You may revoke your proxy at any time before it is voted by notifying the Secretary in writing, by returning a signed proxy with a later date, by transmitting a subsequent vote over the Internet or by telephone prior to the close of the Internet voting facility or the telephone voting facility, or by attending the Annual Meeting and voting in person. If your stock is held in street name, you must contact your broker or nominee for instructions as to how to change your vote.

How is a quorum reached?

The presence, in person or by proxy, of holders of at least a majority of the total number of outstanding shares entitled to vote is necessary to constitute a quorum for the transaction of business at the Annual Meeting. Abstentions and "broker non-votes" (i.e., shares represented at the Annual Meeting held by brokers, bankers or other nominees as to which instructions have not been received from the beneficial owners or persons entitled to vote such shares and, with respect to one or more but not all issues, such brokers or nominees do not have discretionary voting power to vote such shares), if any, will be counted for purposes of determining whether a quorum is present for the transaction of business at the Annual Meeting.

What vote is required to approve each item?

Directors are elected by a plurality of votes cast (Proposal 1). A vote to withhold or a broker non-vote will have no direct effect on the outcome. A majority of the shares outstanding as of the record date is necessary for approval of the Reverse Stock Split (Proposal 2) and for the amendment to the Company’s restated certificate of incorporation to decrease the total number of shares of common stock that the Company is authorized to issue from 250,000,000 shares to 85,000,000 shares (Proposal 3). Abstentions and broker non-votes will have the effect of a negative vote on Proposal 2 and Proposal 3. A majority of votes cast is necessary for ratification of the selection of Ernst & Young LLP as the Company's independent registered public accounting firm for the fiscal year ending December 31, 2019 (Proposal 4). A vote to abstain will have no direct effect on the outcome.

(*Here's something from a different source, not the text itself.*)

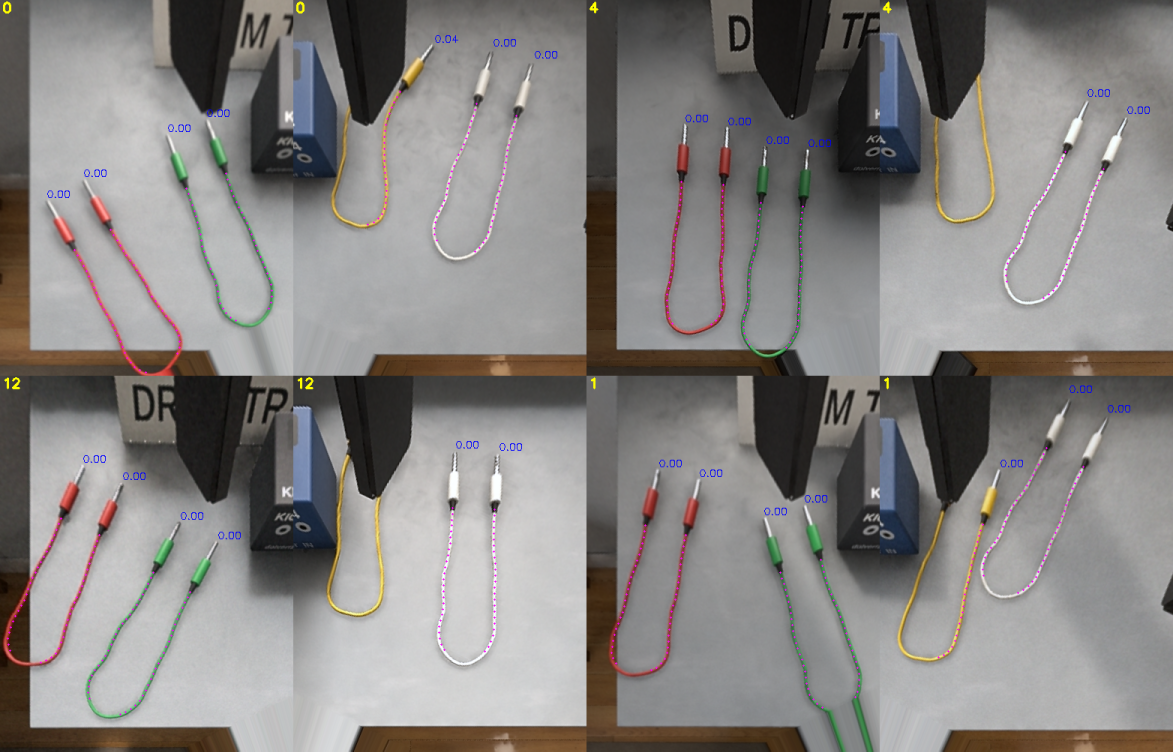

If there are insufficient votes to approve these proposals, your proxy may be voted by the persons named in the proxy card to adjourn the Annual Meeting in order to solicit additional proxies in favor of the approval of such proposals. If the Annual Meeting is adjourned or postponed for any purpose, at any subsequent reconvening of the Annual Meeting, your proxy will be voted in the same manner as it would have been voted at the original convening of the Annual Meeting unless you withdraw or revoke your proxy.

Could other matters be decided at the Annual Meeting?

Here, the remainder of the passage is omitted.